The Geneva II Conference on Syria (also called Geneva II Middle East peace conference or simply Geneva II) was a United Nations-backed international peace conference on the future of Syria with the aim of ending the Syrian Civil War, by bringing together the Syrian government and the Syrian opposition to discuss the clear steps towards a transitional government for Syria with full executive powers. The conference took place on 22 January 2014 in Montreux, on 23–31 January 2014 in Geneva (Switzerland), and again on 10–15 February 2014.

This conference was pursued by UN peace envoy to Syria Lakhdar Brahimi in cooperation with the United States and Russia. According to the Syrian Observatory for Human Rights, at least 1,870 people died across Syria during the nine days of the conference.

New peace negotiations took place in 2016 in the new Geneva peace talks on Syria (2016).

== Background ==

=== June 2012 Geneva "action group" ===
An "action group" conference (now referred to as Geneva I Conference on Syria) was held on Saturday 30 June 2012, in Geneva, initiated by the then UN peace envoy to Syria Kofi Annan, and attended by US Secretary of State Hillary Clinton, Russian Foreign Minister Lavrov, a representative of China, British Foreign Secretary Hague, and Kofi Annan. Mr Annan, issuing a communiqué, said that the conference agreed on the need for a "transitional government body with full executive powers" which could include members of the present Syrian government and of the opposition. William Hague said that all five permanent members of the UN Security Council – the US, Russia, China, France and the UK – supported Mr Annan's efforts. Clinton however suggested that Syrian president Assad could, in such transitional government, not remain in power, which immediately was contradicted by Lavrov.

The final communiqué states that any political settlement must deliver a transition that:
- Offers a perspective for the future that can be shared by all in Syria.
- Establishes clear steps according to a firm time-table towards the realization of that perspective.
- Can be implemented in a climate of safety for all, stability and calm.
- Is reached rapidly without further bloodshed and violence and is credible.

The key steps in the transition should include:
- Establishment of a transitional governing body with full executive powers that could include members of the government and opposition, and should be formed on the basis of mutual consent.
- Participation of all groups and segments of society in Syria in a meaningful national dialogue process.
- Review of the constitutional order and the legal system.
- Free and fair multi-party elections for the new institutions and offices that have been established.
- Full representation of women in all aspects of the transition.

===Brahimi Initiative===
After the June 2012 meeting, Lakhdar Brahimi, who was appointed as the new UN peace envoy to Syria in August 2012, started to prepare an international conference on ending Syria's civil war, in close cooperation with the Russian Federation and the United States. Two Syrian delegations, both the government and opposition, would be brought together at the conference.

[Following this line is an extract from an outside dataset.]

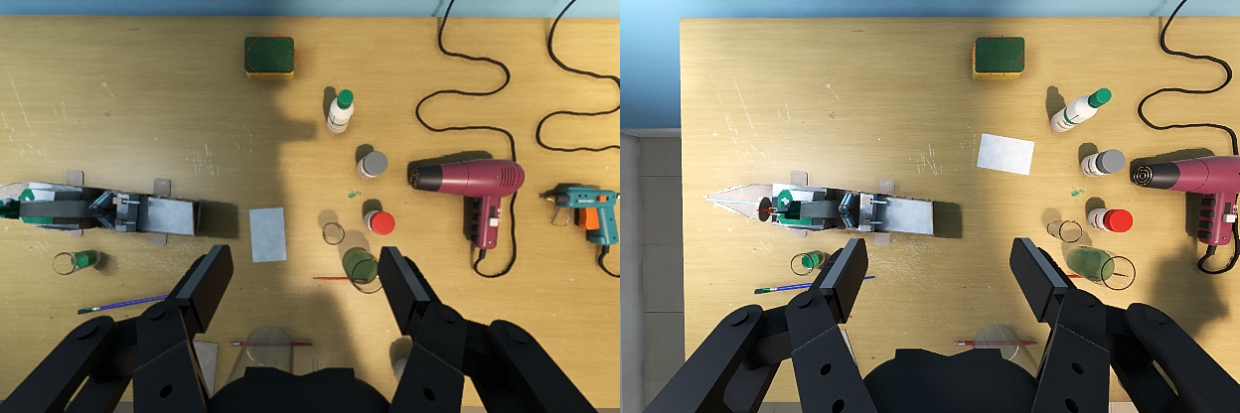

In May 2013, US Secretary of State John Kerry and Russian Foreign Minister Sergei Lavrov agreed to try to "bring both sides to the table" to end the bloodshed. Their initiative gained greater impetus after Ghouta chemical attack on the outskirts of Damascus killed hundreds of people, on 21 August 2013.

== Aims ==
The objectives of the Geneva II conference are to bring one delegation representing the Syrian Ba'athist government and one representing the Syrian opposition together to discuss how to implement the Geneva Communiqué of 30 June 2012 (a "transitional government"), end the war, and start a process toward a New Syrian republic. Attitudes by Syrian groups and by the US and Russia towards the role of President Bashar al-Assad in a transitional period differ and are expected by The Economist magazine to constitute a major issue at the conference.

== Obstacles before 'Geneva II' ==
Brahimi said in August 2013 that the main problem was getting the different groups in Syria and their different international supporters to accept the "very principle of a political solution." He said that this has been the UN approach to the Syrian civil war since the war began. Brahimi said that his main message to the Syrian parties ... [is] that there is no military solution to this devastating conflict. Only a political solution will put an end to it. And the basis for such a solution does exist. It is the Communiqué issued on 30 June 2012, after the meeting, in Geneva, of the so called 'Action Group' of countries convened at the initiative of Kofi Annan.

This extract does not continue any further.